Terms
Guaranteed Insurability Option:
Allows the insured to purchase specific amounts of additional insurance at specific times without proving insurability.
Moral Hazard:
An individual's tendency to be dishonest.
Cost of Living Rider:
Annually adjusts the policy's face value in accordance with the national rate of inflation or deflation.
Fixed Period Installment:
Beneficiary's choice, in a life insurance policy or annuity, for receiving income payments for a given period of time. The number of payments are fixed by the payee; the benefit amount is determined by the death proceeds. Not a dividend option.
Cross Purchase Plan:
Each company share holder agrees in advance to buy the shares of the withdrawing shareholder while the withdrawing shareholder agrees to sell his/her shares to the remaining shareholders.
Conditional Contract:
Formed on the basis that certain conditions are met.
Premium Mode:
Frequency and amount of premium payment.

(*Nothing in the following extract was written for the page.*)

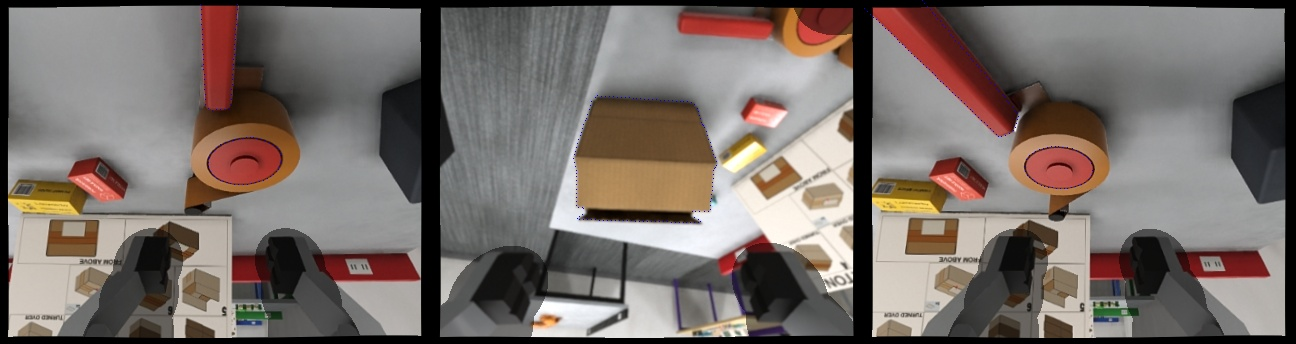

The less often the premium is made, the lower it is. For example, annual premiums are lower than semi-annual premiums.
Morale Hazard:
Increase in the hazards presented by a risk arising from the indifference of the person insured to loss because of the existence of insurance.
Ordinary Life:
Insurance policy with a face amount of $1,000 or more, premiums are made annually, semi annually, quarterly, or monthly. Provides WHOLE LIFE insurance.
Pure Risk:
Risk that can only result in a loss. Only type of risk insurance companies are willing to accept.
Peril:
The cause of a loss.
Hazard:
A circumstance that might result in a loss or increase it's severity.
Non-Forfeiture:
A clause in an insurance policy that allows for the insured to receive all or a portion of the benefits or a partial refund on the premiums paid if the insured misses premium payments, causing the policy to lapse.
Needs Approach:
Attempting to determine how much insurance an individual would require based upon their financial needs and objectives.
Fraud:
Deceptive act practiced for an unlawful gain.
Misrepresentation:
Importance is determined by the materiality of a given concealment.
Concealment:
The withholding of fact by an applicant for insurance that effects an insurance risk or loss.
Mortality Table:
Used by life insurance companies to help predict the life expectancy and the death rates for specific groups of individuals.
Free Look Period:
10 days to review, make changes, or cancel policy. 30 days for insured ages 60 or older.
Fixed Amount Annuity:
Choice of beneficiary in which the death benefit of a life insurance policy is retained by the company to be paid as a series of installments of fixed dollar amounts per installment until the death benefit and interest are exhausted.
Reinsurance:
Contract made between an insurance company and a third party to protect the insurance company from losses.
Morbidity Table:
Predicts the likelihood that an insured will contract any number of specific diseases.